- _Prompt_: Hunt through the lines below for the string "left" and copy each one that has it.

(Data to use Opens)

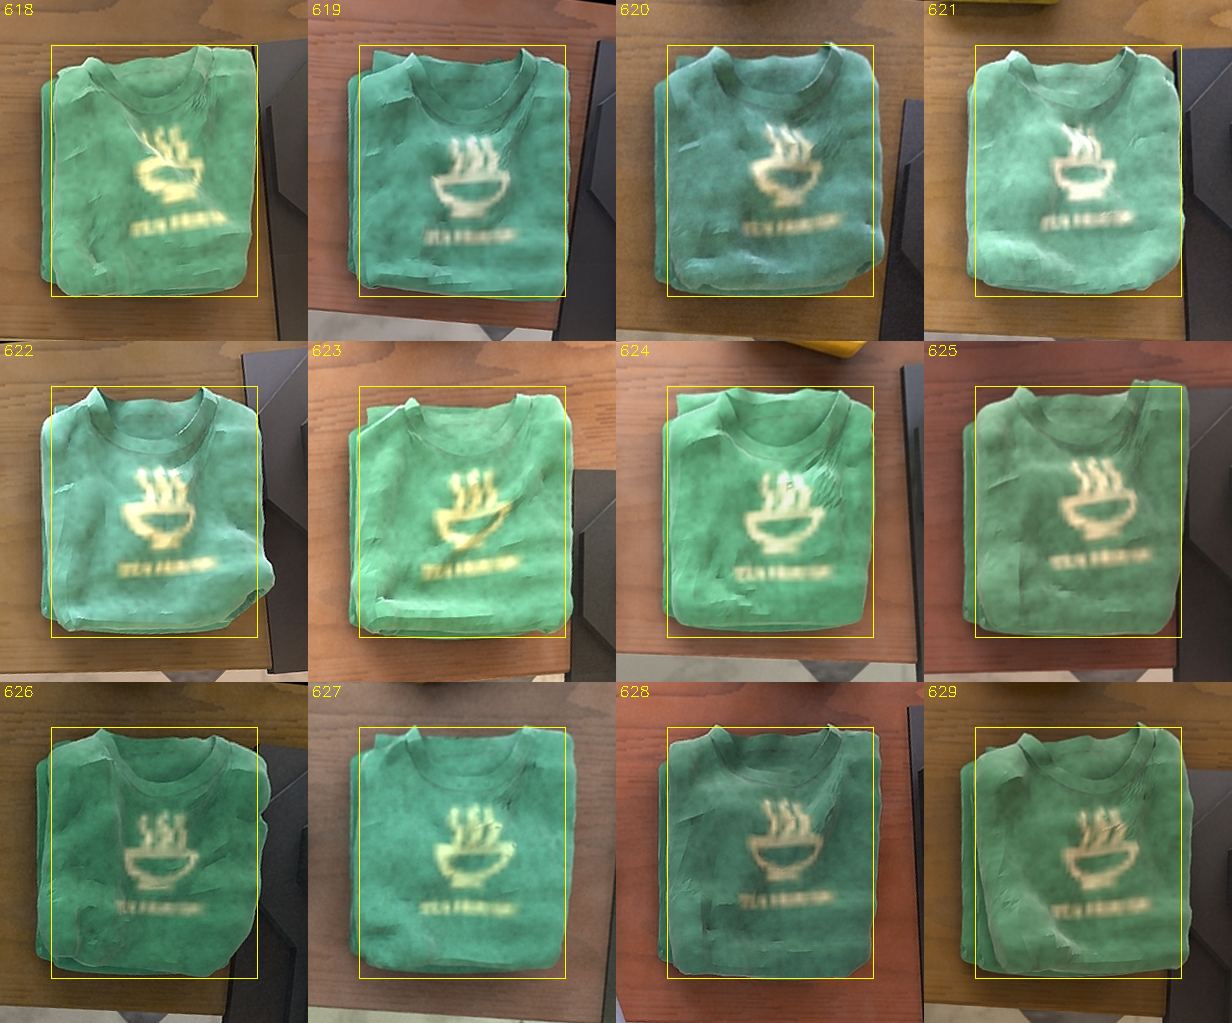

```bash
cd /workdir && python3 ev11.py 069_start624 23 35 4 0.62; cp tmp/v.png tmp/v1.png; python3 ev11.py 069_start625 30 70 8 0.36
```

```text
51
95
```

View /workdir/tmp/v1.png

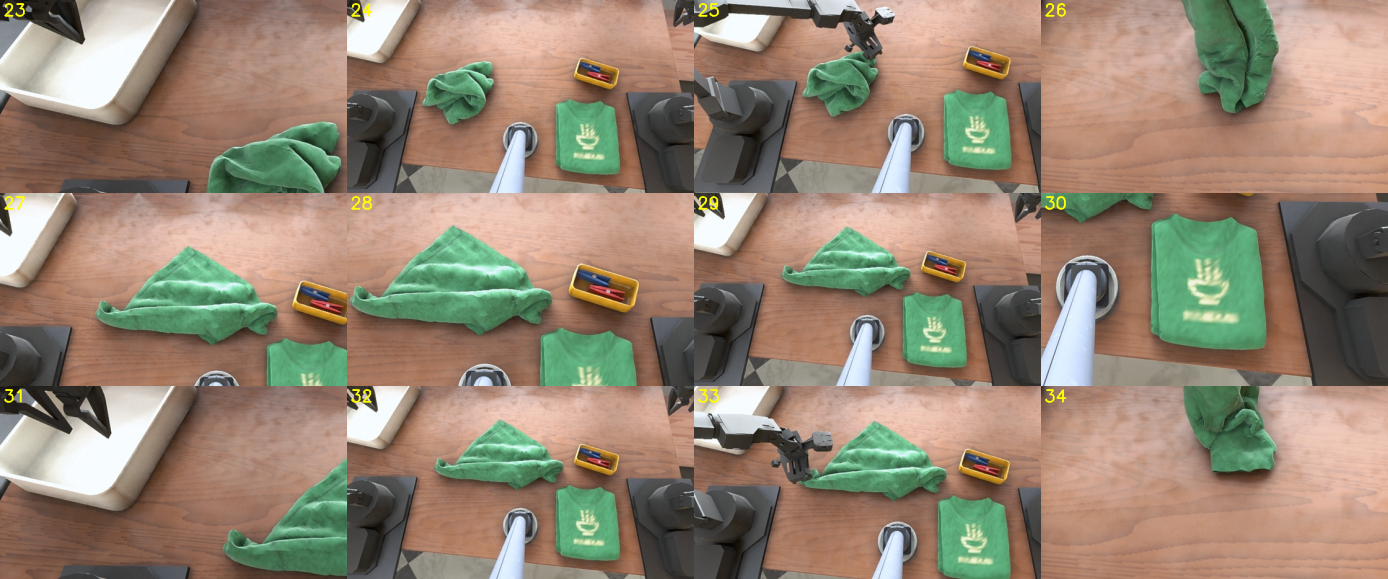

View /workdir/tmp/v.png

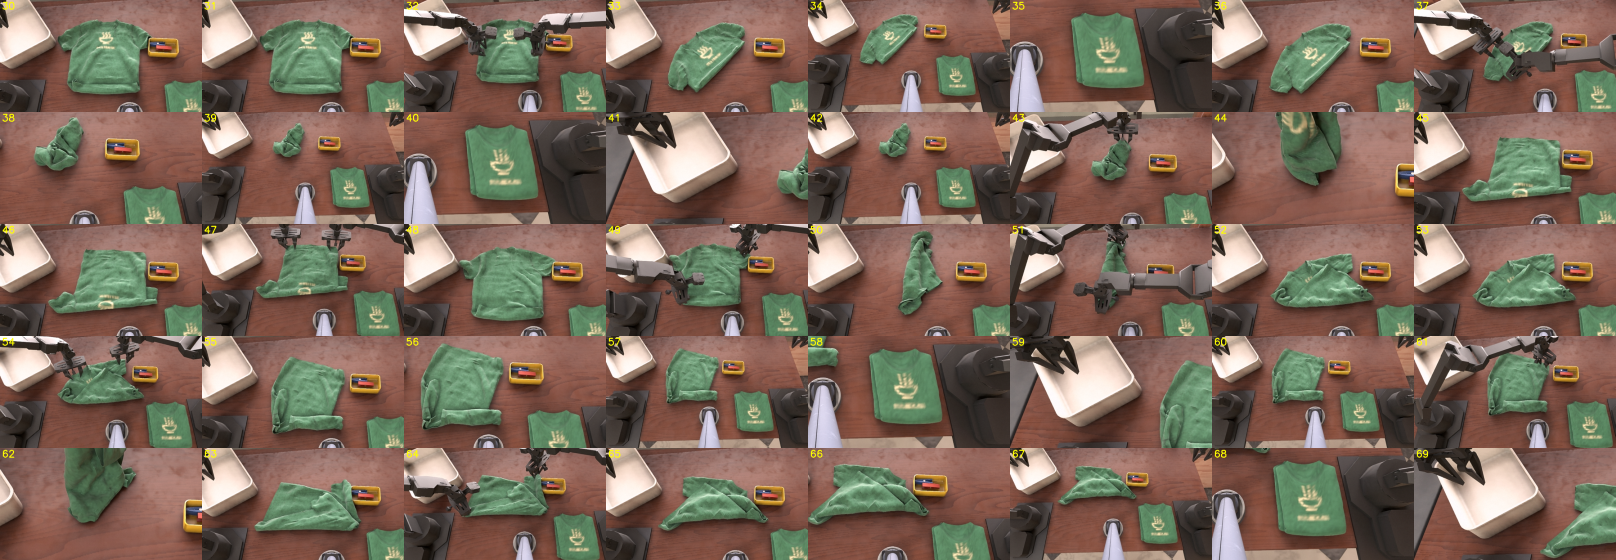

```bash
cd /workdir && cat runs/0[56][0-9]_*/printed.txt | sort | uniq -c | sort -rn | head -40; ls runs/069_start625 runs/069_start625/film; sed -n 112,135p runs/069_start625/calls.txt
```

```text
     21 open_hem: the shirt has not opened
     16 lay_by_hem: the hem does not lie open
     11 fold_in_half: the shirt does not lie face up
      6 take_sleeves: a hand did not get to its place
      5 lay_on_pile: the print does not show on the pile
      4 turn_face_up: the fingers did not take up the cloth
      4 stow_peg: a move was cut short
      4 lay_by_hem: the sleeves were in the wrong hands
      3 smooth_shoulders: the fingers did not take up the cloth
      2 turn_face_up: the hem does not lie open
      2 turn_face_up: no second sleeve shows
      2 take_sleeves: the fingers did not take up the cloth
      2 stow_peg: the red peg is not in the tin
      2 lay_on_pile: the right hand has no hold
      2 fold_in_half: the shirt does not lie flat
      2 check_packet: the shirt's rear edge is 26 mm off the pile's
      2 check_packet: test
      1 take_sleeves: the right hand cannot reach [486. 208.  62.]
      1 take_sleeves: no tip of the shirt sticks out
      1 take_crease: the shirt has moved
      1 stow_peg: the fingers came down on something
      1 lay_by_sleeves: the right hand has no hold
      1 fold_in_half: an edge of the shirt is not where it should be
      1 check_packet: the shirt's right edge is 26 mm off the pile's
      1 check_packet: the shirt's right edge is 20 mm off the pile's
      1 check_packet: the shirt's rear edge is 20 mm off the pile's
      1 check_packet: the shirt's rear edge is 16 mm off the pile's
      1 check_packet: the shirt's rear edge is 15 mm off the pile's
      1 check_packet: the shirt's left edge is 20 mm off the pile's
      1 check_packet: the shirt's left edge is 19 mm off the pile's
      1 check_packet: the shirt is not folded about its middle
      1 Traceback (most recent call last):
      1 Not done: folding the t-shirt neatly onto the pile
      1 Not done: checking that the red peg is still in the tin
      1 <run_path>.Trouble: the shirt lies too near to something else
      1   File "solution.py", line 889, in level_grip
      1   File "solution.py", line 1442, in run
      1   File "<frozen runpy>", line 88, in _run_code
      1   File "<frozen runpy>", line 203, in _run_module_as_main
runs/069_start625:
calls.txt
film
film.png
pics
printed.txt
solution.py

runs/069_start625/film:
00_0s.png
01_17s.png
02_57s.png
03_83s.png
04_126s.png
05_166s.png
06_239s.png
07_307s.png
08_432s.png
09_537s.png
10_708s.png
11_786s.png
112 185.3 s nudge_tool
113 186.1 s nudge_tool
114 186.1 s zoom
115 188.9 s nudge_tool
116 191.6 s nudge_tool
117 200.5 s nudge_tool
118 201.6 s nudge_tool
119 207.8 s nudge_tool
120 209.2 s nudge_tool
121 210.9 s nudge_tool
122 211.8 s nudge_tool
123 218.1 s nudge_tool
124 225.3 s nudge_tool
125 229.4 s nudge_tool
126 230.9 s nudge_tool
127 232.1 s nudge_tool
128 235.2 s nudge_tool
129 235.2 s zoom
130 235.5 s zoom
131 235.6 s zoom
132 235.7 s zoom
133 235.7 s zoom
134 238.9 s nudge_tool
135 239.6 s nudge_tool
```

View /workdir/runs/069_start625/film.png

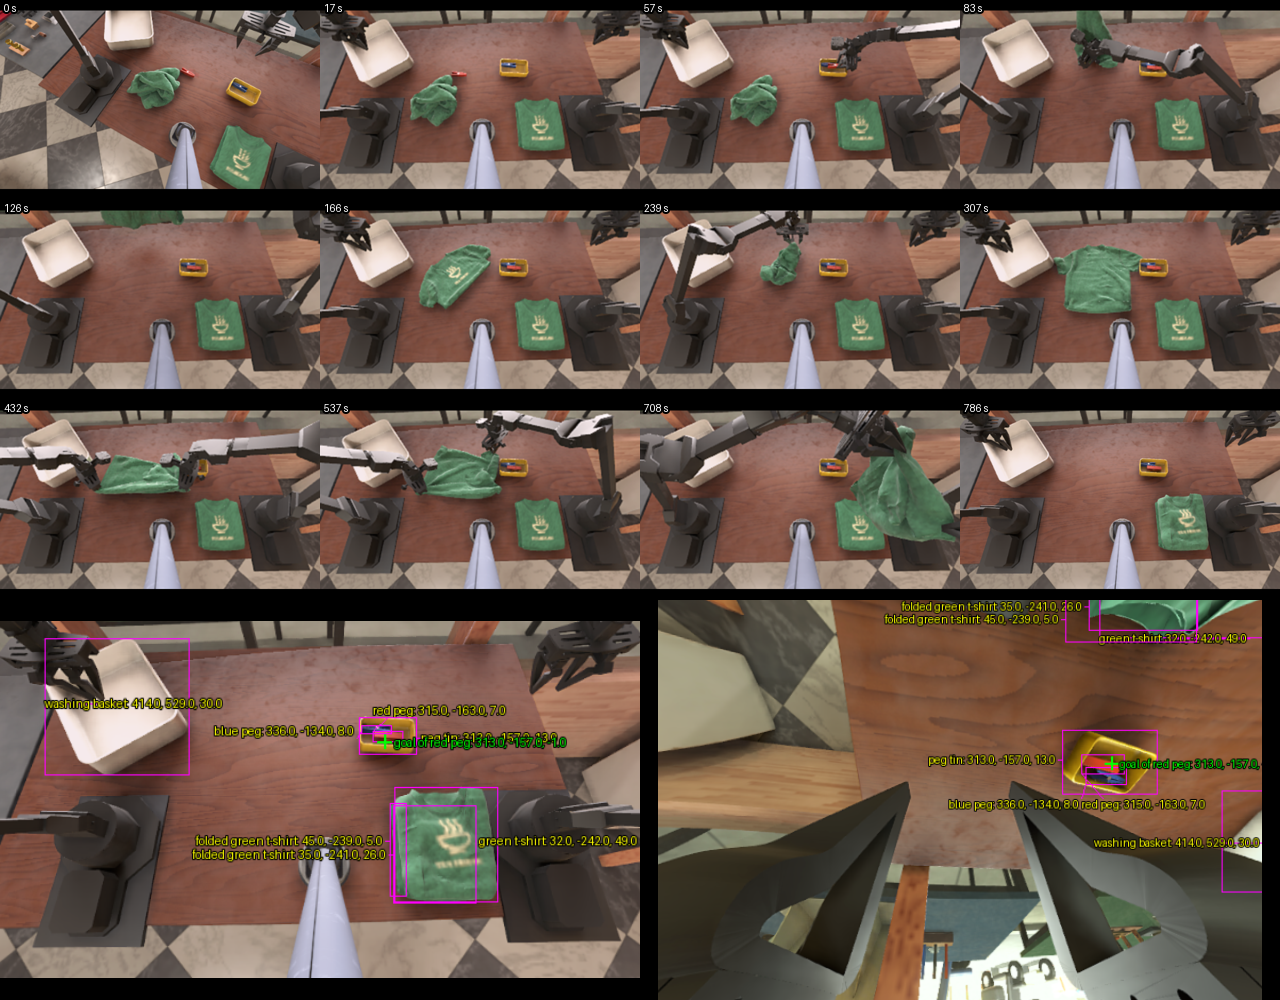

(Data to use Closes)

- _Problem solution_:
      1 check_packet: the shirt's left edge is 20 mm off the pile's
      1 check_packet: the shirt's left edge is 19 mm off the pile's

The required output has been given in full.